Rolling for Squads

I’ve seen some discussion/confusion on how squads should normally be handled.

In the book there seem to be examples of someone leading a squad and just rolling their specialist’s ability score and the squad just giving them scale. Other examples seem to indicate rolling a die or two as a fortune roll for the squad.

What’s correct? Is it context-dependent? What kind of context?

I’ve just always been rolling for the squad. If someone is leading a group action and they include the squad I’ll roll for the squad or if someone sends the squad off to do some specific thing.

There’s two major cases:

  1. You have no rookies involved in the roll. In that case you roll the Threat of the group. So if I’m an officer, and I’ve got a squad of rookies with me, and I want to do a group action I’d roll myself, and 1d for the squad (they usually give me stress).
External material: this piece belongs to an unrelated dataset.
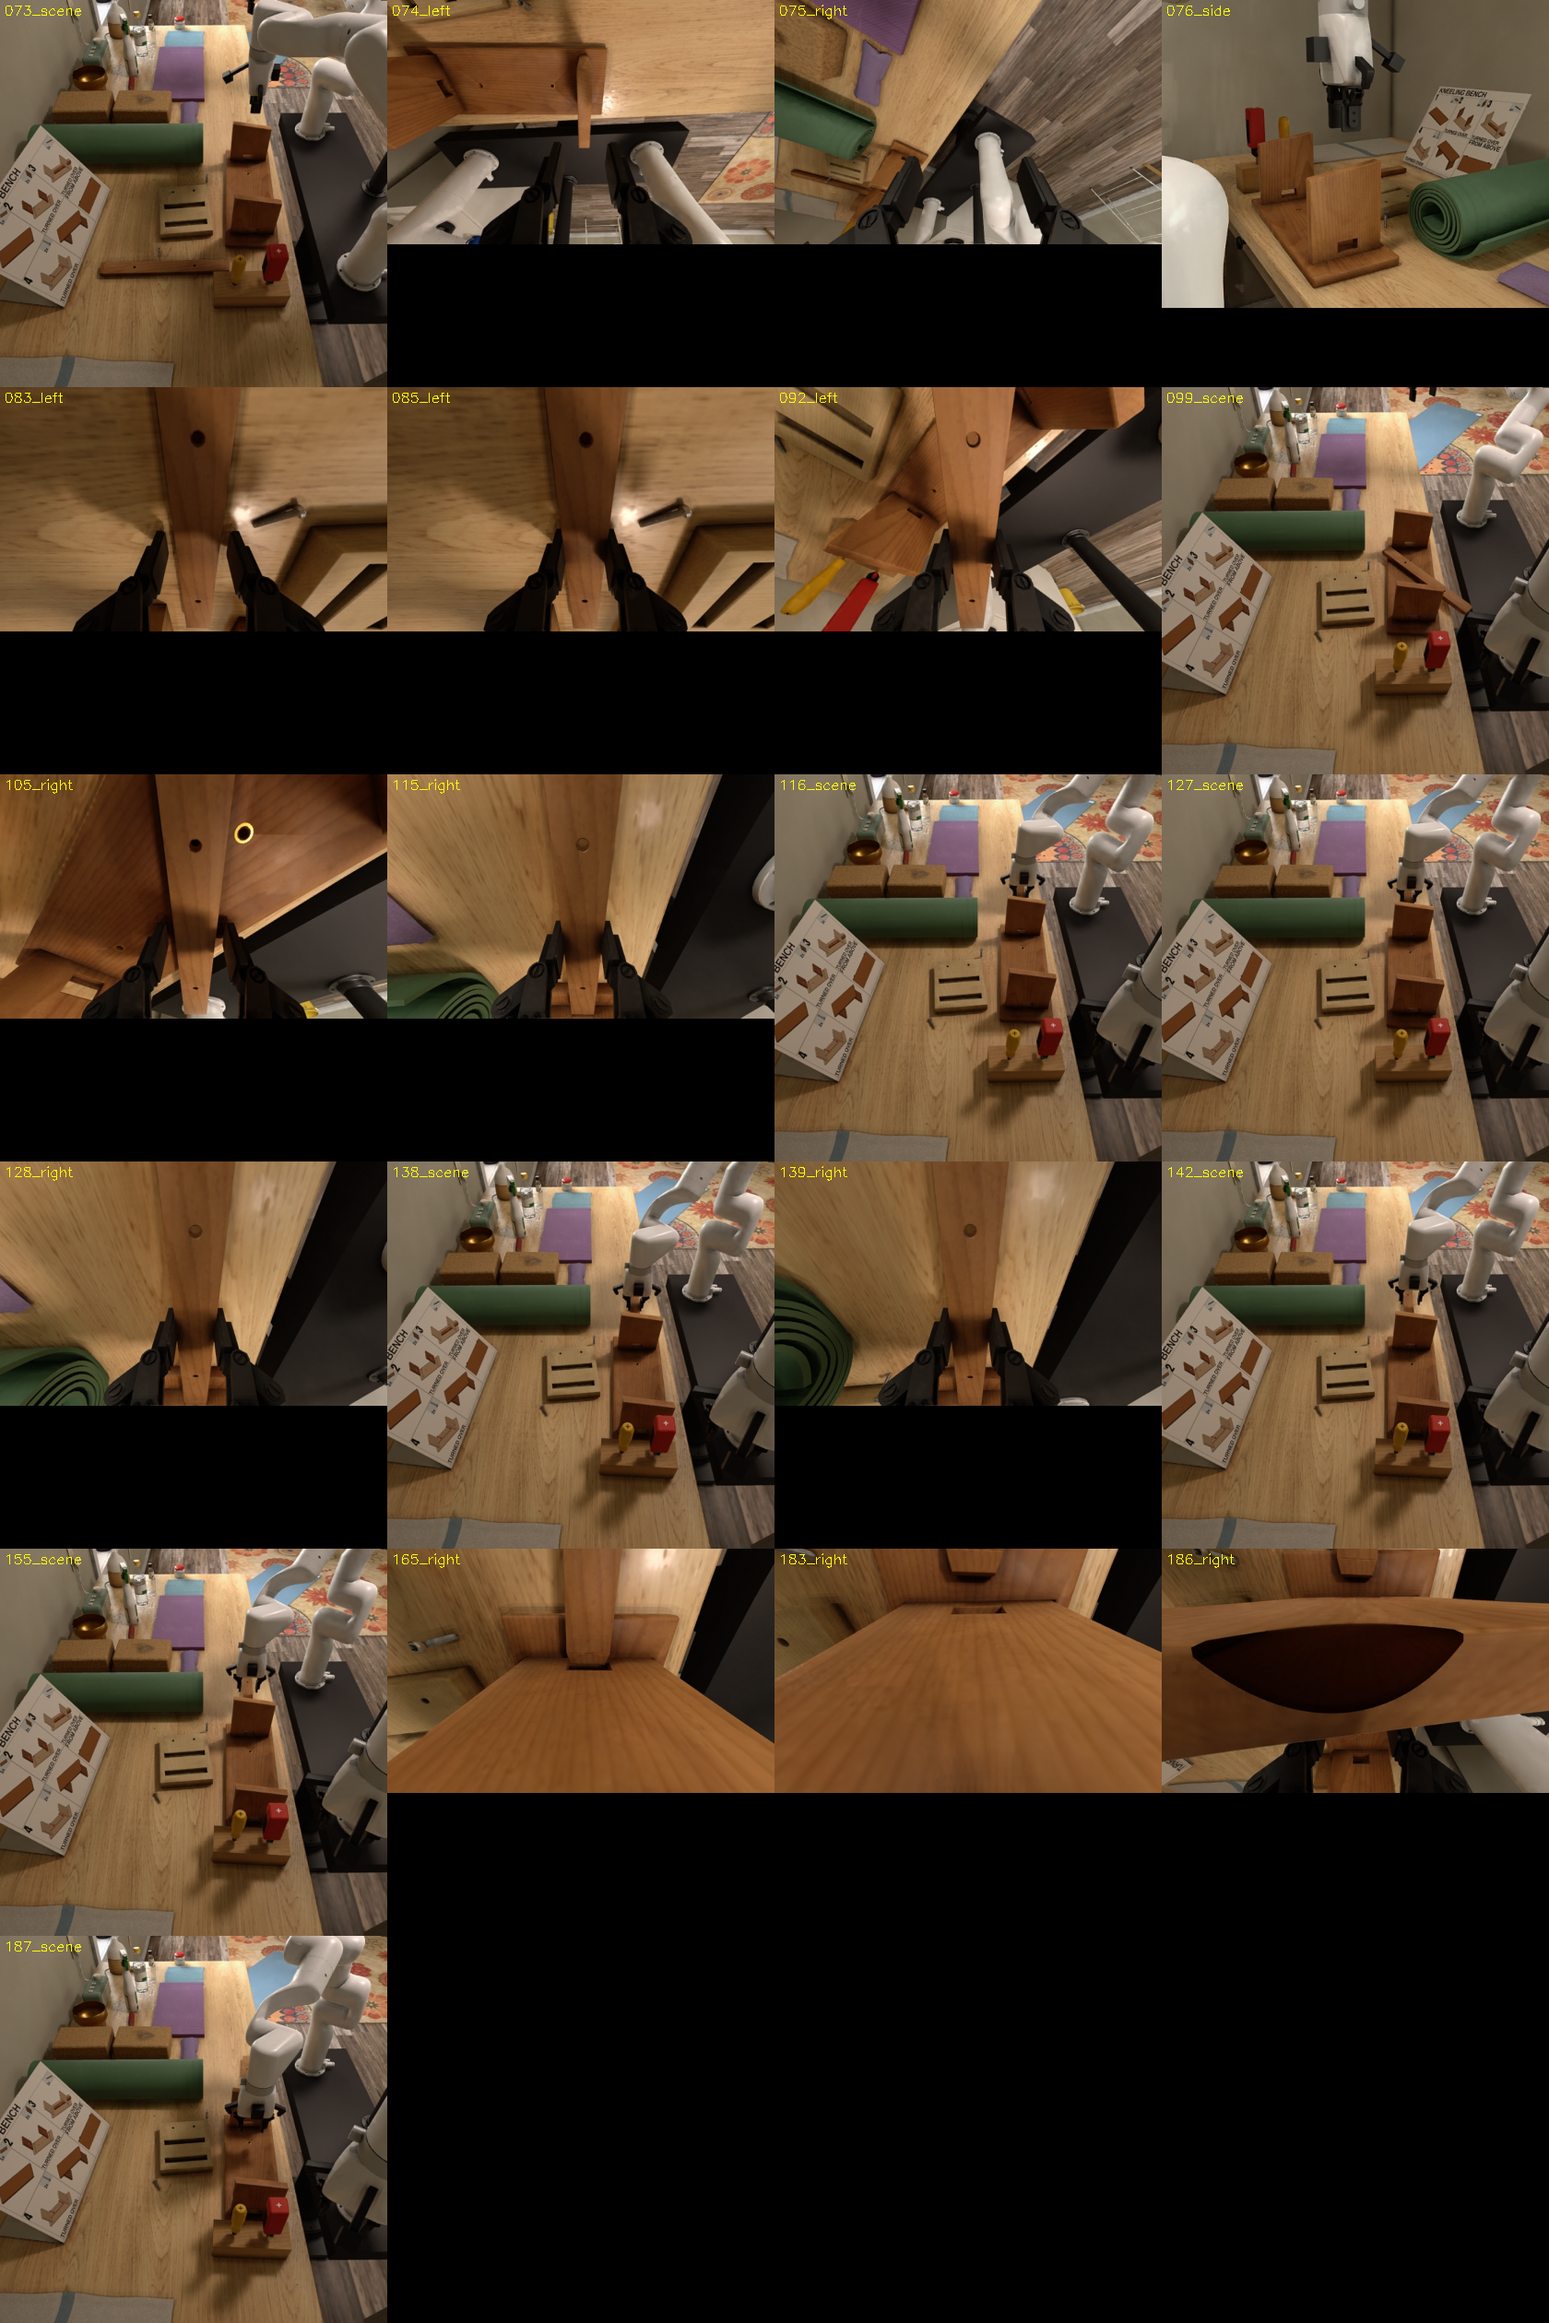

  2. The Corporal rule: Pick a rookie to represent the squad. So if you’ve got the Ghost Owls with you but Alice and Sam are playing two of them, just let one of them roll for the whole squad. But she has two dice (you say)! Don’t they normally get one!? It’s fine, you want the person playing a rookie to be involved and and we want to encourage people playing rookies. And it’s ok to switch between Alice and Sam. Just don’t have Sam and also Alice roll and then add also 1d for the rookies on top of that.

2 Likes

Thanks for the clarification. That makes sense.

Amusingly, in my group, more often than not when someone leads a group action involving the rookies they end up being the reason the action succeeds.

Heck yeah :slight_smile: Go rookies! :smiley:

Wouldn’t there be a third major case ? Like somebody rolling Marshal for the Squad to act. It hass to be justified in the fiction but it happens often.

I would say that Marshalling a squad into action would be particularly useful if you want to use the squad not to increase your scale, but to do a setup action to improve your Position (so you minimize severity of Wounds and number of Rookies deaths).